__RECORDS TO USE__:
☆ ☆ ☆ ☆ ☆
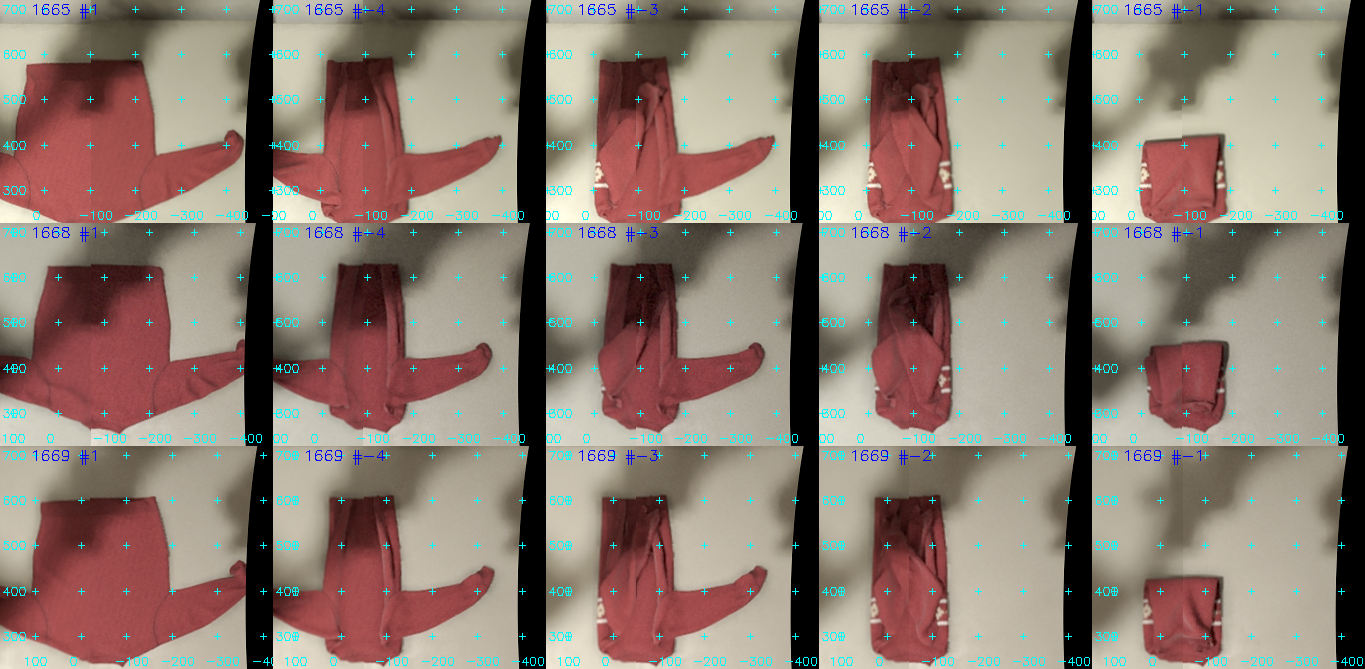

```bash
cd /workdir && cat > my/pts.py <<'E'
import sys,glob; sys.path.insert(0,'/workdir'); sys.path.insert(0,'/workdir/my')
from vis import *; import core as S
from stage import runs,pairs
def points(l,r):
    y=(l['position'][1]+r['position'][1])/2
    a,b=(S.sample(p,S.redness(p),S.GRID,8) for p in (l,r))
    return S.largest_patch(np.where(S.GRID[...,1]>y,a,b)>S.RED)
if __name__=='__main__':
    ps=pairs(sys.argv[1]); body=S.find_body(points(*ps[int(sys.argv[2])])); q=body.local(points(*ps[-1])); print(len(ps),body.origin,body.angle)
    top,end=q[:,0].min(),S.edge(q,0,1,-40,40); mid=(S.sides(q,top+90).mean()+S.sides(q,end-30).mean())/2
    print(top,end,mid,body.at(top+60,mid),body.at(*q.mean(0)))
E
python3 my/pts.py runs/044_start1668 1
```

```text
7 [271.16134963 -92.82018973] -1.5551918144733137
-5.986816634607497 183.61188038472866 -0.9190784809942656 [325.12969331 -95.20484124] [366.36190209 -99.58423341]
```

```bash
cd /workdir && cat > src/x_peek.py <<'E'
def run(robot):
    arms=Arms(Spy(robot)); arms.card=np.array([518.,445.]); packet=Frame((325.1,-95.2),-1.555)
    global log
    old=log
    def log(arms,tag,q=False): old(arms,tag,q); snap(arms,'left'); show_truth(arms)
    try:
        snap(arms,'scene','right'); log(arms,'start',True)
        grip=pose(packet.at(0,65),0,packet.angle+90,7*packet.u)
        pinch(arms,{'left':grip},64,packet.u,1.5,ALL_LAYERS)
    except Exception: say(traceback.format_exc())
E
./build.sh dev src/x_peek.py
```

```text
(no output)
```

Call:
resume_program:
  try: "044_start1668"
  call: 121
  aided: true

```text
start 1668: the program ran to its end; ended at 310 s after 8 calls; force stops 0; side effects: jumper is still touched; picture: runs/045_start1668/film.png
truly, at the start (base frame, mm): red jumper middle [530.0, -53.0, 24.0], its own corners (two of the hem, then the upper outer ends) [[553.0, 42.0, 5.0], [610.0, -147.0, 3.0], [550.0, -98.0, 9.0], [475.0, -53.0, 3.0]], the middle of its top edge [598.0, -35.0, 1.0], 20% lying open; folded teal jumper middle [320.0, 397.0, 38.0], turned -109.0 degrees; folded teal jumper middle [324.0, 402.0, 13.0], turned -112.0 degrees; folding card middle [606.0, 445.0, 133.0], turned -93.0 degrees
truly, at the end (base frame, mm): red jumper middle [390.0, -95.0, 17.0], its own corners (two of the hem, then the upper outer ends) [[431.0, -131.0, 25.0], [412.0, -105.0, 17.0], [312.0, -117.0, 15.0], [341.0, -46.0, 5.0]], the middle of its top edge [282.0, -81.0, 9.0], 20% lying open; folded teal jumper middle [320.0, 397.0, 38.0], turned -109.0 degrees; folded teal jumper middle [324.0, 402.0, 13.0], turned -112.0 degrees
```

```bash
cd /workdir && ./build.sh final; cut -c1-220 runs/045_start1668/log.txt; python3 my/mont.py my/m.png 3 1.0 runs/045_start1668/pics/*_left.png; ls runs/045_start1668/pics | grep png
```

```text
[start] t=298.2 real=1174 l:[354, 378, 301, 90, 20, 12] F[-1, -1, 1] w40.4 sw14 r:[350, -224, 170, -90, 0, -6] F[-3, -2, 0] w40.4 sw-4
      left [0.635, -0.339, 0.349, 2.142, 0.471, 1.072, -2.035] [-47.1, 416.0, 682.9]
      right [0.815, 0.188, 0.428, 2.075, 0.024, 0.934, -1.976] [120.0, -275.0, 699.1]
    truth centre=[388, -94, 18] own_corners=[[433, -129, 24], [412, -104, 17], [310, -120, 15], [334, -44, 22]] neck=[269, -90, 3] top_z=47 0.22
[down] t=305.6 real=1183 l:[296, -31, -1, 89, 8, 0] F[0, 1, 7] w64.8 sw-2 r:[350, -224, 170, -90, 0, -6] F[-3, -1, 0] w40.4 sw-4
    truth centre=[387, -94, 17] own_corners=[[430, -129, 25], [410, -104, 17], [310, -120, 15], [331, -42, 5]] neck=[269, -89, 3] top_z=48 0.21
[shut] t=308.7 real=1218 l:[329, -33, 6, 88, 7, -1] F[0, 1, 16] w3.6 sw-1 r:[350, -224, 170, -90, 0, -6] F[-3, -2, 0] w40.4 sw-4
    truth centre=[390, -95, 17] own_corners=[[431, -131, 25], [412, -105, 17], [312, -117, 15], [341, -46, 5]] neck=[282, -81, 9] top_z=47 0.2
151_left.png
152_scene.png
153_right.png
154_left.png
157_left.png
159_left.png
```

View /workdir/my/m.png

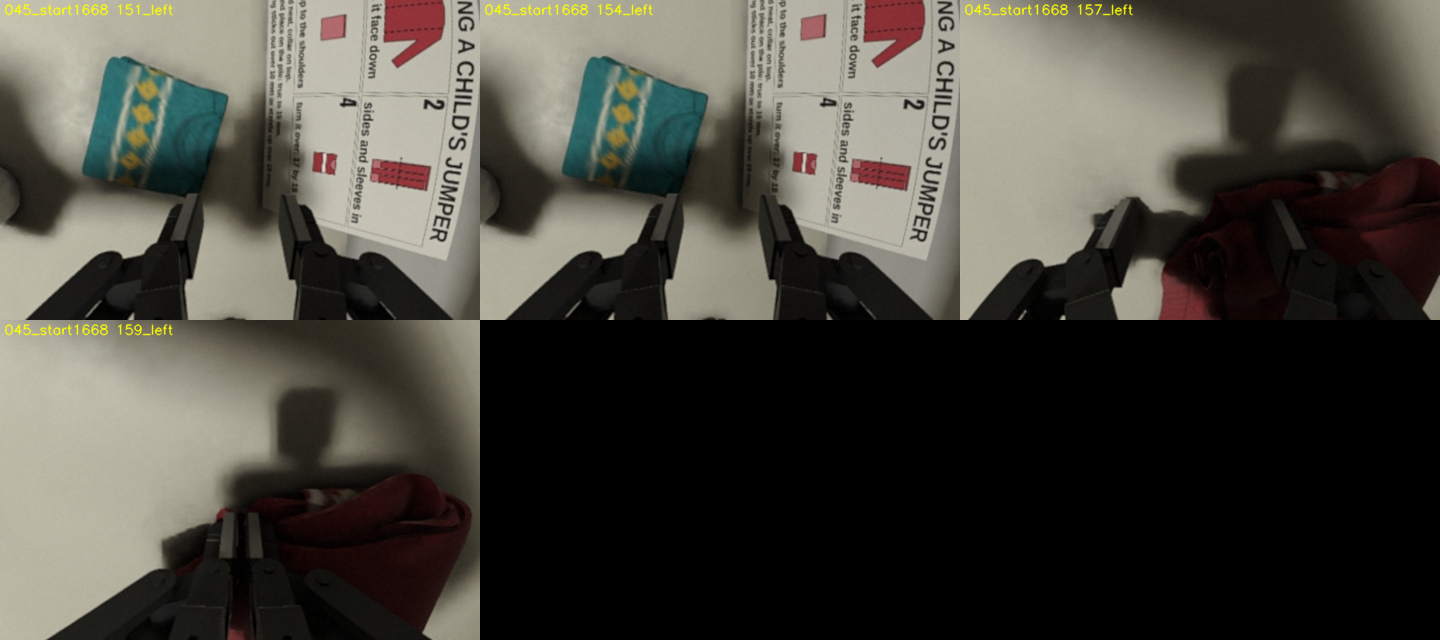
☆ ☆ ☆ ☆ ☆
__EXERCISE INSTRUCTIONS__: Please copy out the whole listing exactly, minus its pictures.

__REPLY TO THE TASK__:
```bash
cd /workdir && cat > my/pts.py <<'E'
import sys,glob; sys.path.insert(0,'/workdir'); sys.path.insert(0,'/workdir/my')
from vis import *; import core as S
from stage import runs,pairs
def points(l,r):
    y=(l['position'][1]+r['position'][1])/2
    a,b=(S.sample(p,S.redness(p),S.GRID,8) for p in (l,r))
    return S.largest_patch(np.where(S.GRID[...,1]>y,a,b)>S.RED)
if __name__=='__main__':
    ps=pairs(sys.argv[1]); body=S.find_body(points(*ps[int(sys.argv[2])])); q=body.local(points(*ps[-1])); print(len(ps),body.origin,body.angle)
    top,end=q[:,0].min(),S.edge(q,0,1,-40,40); mid=(S.sides(q,top+90).mean()+S.sides(q,end-30).mean())/2
    print(top,end,mid,body.at(top+60,mid),body.at(*q.mean(0)))
E
python3 my/pts.py runs/044_start1668 1
```

```text
7 [271.16134963 -92.82018973] -1.5551918144733137
-5.986816634607497 183.61188038472866 -0.9190784809942656 [325.12969331 -95.20484124] [366.36190209 -99.58423341]
```

```bash
cd /workdir && cat > src/x_peek.py <<'E'
def run(robot):
    arms=Arms(Spy(robot)); arms.card=np.array([518.,445.]); packet=Frame((325.1,-95.2),-1.555)
    global log
    old=log
    def log(arms,tag,q=False): old(arms,tag,q); snap(arms,'left'); show_truth(arms)
    try:
        snap(arms,'scene','right'); log(arms,'start',True)
        grip=pose(packet.at(0,65),0,packet.angle+90,7*packet.u)
        pinch(arms,{'left':grip},64,packet.u,1.5,ALL_LAYERS)
    except Exception: say(traceback.format_exc())
E
./build.sh dev src/x_peek.py
```

```text
(no output)
```

Call:
resume_program:
  try: "044_start1668"
  call: 121
  aided: true

```text
start 1668: the program ran to its end; ended at 310 s after 8 calls; force stops 0; side effects: jumper is still touched; picture: runs/045_start1668/film.png
truly, at the start (base frame, mm): red jumper middle [530.0, -53.0, 24.0], its own corners (two of the hem, then the upper outer ends) [[553.0, 42.0, 5.0], [610.0, -147.0, 3.0], [550.0, -98.0, 9.0], [475.0, -53.0, 3.0]], the middle of its top edge [598.0, -35.0, 1.0], 20% lying open; folded teal jumper middle [320.0, 397.0, 38.0], turned -109.0 degrees; folded teal jumper middle [324.0, 402.0, 13.0], turned -112.0 degrees; folding card middle [606.0, 445.0, 133.0], turned -93.0 degrees
truly, at the end (base frame, mm): red jumper middle [390.0, -95.0, 17.0], its own corners (two of the hem, then the upper outer ends) [[431.0, -131.0, 25.0], [412.0, -105.0, 17.0], [312.0, -117.0, 15.0], [341.0, -46.0, 5.0]], the middle of its top edge [282.0, -81.0, 9.0], 20% lying open; folded teal jumper middle [320.0, 397.0, 38.0], turned -109.0 degrees; folded teal jumper middle [324.0, 402.0, 13.0], turned -112.0 degrees
```

```bash
cd /workdir && ./build.sh final; cut -c1-220 runs/045_start1668/log.txt; python3 my/mont.py my/m.png 3 1.0 runs/045_start1668/pics/*_left.png; ls runs/045_start1668/pics | grep png
```

```text
[start] t=298.2 real=1174 l:[354, 378, 301, 90, 20, 12] F[-1, -1, 1] w40.4 sw14 r:[350, -224, 170, -90, 0, -6] F[-3, -2, 0] w40.4 sw-4
      left [0.635, -0.339, 0.349, 2.142, 0.471, 1.072, -2.035] [-47.1, 416.0, 682.9]
      right [0.815, 0.188, 0.428, 2.075, 0.024, 0.934, -1.976] [120.0, -275.0, 699.1]
    truth centre=[388, -94, 18] own_corners=[[433, -129, 24], [412, -104, 17], [310, -120, 15], [334, -44, 22]] neck=[269, -90, 3] top_z=47 0.22
[down] t=305.6 real=1183 l:[296, -31, -1, 89, 8, 0] F[0, 1, 7] w64.8 sw-2 r:[350, -224, 170, -90, 0, -6] F[-3, -1, 0] w40.4 sw-4
    truth centre=[387, -94, 17] own_corners=[[430, -129, 25], [410, -104, 17], [310, -120, 15], [331, -42, 5]] neck=[269, -89, 3] top_z=48 0.21
[shut] t=308.7 real=1218 l:[329, -33, 6, 88, 7, -1] F[0, 1, 16] w3.6 sw-1 r:[350, -224, 170, -90, 0, -6] F[-3, -2, 0] w40.4 sw-4
    truth centre=[390, -95, 17] own_corners=[[431, -131, 25], [412, -105, 17], [312, -117, 15], [341, -46, 5]] neck=[282, -81, 9] top_z=47 0.2
151_left.png
152_scene.png
153_right.png
154_left.png
157_left.png
159_left.png
```

View /workdir/my/m.png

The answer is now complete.